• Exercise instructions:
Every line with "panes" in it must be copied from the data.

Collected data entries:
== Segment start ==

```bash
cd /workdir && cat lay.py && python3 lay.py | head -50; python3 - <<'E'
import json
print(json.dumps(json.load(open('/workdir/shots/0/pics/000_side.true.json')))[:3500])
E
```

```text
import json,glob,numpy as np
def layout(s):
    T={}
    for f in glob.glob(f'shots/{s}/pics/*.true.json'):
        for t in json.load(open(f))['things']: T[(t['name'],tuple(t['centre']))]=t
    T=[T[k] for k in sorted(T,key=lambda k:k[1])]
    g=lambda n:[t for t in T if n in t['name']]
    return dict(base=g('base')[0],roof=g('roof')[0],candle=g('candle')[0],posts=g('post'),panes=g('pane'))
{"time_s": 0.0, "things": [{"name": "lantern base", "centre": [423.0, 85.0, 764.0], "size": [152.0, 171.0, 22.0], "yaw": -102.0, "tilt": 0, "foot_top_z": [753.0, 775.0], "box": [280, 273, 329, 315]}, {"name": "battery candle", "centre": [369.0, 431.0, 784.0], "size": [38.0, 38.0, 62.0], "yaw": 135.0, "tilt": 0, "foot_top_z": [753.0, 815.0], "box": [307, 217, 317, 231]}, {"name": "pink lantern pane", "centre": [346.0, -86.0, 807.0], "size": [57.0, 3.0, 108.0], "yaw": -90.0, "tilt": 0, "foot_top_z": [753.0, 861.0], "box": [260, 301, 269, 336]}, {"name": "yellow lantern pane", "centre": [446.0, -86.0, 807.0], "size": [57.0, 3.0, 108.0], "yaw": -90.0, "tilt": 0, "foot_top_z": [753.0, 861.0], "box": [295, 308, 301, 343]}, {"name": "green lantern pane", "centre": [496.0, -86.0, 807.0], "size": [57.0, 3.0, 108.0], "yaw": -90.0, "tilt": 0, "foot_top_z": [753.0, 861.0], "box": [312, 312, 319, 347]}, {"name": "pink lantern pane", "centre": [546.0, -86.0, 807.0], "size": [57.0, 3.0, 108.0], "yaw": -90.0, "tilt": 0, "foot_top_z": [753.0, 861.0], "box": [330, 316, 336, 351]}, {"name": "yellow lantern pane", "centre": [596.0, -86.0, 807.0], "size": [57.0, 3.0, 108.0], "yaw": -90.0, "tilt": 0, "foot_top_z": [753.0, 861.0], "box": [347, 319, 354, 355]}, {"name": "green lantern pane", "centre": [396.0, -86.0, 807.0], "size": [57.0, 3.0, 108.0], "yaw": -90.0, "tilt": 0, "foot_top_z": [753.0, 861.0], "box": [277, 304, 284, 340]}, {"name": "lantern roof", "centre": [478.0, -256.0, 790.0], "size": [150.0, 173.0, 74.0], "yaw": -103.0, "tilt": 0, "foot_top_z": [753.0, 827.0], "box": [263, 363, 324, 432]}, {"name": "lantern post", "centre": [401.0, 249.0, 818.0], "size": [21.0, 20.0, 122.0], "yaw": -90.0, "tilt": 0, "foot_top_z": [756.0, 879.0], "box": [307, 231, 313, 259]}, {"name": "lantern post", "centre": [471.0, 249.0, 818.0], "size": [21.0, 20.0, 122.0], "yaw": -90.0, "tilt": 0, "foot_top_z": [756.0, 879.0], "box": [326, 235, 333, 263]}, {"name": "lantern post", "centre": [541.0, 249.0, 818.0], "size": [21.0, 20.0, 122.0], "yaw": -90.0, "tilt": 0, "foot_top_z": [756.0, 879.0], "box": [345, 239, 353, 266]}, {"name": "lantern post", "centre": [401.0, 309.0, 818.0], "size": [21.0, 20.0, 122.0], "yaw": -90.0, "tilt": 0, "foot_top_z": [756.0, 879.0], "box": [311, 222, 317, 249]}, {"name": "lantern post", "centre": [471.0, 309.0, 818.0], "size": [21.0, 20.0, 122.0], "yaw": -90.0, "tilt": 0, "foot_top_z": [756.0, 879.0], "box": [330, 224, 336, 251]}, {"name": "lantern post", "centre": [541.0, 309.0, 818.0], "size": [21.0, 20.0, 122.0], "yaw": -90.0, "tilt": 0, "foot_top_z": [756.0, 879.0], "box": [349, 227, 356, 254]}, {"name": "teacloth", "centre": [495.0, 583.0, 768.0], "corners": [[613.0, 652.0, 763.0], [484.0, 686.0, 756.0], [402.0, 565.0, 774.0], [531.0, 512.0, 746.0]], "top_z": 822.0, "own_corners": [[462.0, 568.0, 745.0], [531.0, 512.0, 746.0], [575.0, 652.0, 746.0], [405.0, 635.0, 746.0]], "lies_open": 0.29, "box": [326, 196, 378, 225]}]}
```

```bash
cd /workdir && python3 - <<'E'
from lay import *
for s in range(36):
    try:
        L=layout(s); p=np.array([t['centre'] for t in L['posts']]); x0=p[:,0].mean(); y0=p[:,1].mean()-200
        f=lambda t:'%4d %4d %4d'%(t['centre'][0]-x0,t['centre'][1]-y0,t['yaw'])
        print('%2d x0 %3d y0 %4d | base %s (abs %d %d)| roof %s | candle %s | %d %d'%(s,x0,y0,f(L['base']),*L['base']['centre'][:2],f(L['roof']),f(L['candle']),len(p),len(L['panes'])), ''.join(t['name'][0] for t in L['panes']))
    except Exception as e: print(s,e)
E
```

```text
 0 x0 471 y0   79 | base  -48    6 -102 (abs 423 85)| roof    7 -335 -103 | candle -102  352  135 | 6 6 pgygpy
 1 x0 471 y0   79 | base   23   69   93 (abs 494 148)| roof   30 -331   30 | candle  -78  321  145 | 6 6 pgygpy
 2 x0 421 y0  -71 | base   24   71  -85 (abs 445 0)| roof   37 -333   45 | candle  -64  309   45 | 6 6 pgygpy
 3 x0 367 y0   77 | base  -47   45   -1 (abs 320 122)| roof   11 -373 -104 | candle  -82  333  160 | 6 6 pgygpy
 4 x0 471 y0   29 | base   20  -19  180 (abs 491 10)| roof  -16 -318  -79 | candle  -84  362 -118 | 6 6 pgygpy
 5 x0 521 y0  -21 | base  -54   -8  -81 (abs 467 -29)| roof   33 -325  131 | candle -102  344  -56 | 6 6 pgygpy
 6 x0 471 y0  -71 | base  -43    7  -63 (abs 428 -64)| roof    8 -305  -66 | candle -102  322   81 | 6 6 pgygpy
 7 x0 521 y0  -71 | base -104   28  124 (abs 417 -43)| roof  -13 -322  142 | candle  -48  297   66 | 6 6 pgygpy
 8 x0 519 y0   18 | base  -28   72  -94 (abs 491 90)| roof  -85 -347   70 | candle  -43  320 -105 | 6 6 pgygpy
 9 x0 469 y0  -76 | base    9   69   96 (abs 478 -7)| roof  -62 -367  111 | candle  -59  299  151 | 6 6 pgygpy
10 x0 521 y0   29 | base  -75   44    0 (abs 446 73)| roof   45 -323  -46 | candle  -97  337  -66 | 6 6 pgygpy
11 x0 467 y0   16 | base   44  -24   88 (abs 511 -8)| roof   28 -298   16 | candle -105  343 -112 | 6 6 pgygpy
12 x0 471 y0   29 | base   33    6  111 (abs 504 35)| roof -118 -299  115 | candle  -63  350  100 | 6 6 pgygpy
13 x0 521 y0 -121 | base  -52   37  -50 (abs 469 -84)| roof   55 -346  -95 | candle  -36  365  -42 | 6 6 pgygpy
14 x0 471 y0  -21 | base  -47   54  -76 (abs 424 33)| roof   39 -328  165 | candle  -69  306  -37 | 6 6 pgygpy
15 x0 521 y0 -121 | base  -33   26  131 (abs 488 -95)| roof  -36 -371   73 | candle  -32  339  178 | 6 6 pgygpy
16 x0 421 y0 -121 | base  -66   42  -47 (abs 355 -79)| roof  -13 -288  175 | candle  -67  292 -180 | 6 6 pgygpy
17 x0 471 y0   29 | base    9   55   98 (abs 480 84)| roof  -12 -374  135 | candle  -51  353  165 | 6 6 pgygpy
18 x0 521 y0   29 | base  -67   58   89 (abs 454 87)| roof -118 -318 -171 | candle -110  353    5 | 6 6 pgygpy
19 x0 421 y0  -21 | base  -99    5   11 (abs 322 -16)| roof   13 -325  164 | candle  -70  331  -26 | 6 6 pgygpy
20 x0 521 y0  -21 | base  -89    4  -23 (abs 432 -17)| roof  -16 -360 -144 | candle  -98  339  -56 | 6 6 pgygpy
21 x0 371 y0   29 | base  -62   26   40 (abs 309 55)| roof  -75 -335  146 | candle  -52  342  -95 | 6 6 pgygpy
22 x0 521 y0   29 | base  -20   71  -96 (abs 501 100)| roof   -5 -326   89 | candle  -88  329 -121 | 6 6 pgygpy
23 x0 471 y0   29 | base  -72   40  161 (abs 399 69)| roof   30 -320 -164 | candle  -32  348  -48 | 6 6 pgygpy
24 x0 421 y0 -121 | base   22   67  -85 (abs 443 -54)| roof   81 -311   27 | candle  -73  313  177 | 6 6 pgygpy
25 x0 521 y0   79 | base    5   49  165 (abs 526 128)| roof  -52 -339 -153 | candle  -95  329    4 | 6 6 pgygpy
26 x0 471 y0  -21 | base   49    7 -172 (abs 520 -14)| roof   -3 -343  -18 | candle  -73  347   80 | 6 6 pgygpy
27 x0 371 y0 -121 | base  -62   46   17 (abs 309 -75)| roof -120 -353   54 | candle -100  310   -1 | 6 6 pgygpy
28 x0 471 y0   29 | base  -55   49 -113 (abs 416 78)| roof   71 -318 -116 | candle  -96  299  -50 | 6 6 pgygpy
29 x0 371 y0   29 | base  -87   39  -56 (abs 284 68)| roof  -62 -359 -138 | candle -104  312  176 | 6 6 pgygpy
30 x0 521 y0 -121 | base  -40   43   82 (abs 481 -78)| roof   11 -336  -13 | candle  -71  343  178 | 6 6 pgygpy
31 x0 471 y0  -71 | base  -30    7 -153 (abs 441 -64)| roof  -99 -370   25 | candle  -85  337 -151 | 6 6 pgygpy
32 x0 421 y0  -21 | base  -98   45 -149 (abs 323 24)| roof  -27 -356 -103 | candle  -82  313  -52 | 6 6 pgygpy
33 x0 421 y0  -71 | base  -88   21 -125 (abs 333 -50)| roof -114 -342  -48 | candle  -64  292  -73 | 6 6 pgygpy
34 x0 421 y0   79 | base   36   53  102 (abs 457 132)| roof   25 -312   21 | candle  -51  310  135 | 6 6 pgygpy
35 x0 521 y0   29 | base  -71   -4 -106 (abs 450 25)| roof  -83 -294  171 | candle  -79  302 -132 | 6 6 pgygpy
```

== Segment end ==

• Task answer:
    return dict(base=g('base')[0],roof=g('roof')[0],candle=g('candle')[0],posts=g('post'),panes=g('pane'))
        print('%2d x0 %3d y0 %4d | base %s (abs %d %d)| roof %s | candle %s | %d %d'%(s,x0,y0,f(L['base']),*L['base']['centre'][:2],f(L['roof']),f(L['candle']),len(p),len(L['panes'])), ''.join(t['name'][0] for t in L['panes']))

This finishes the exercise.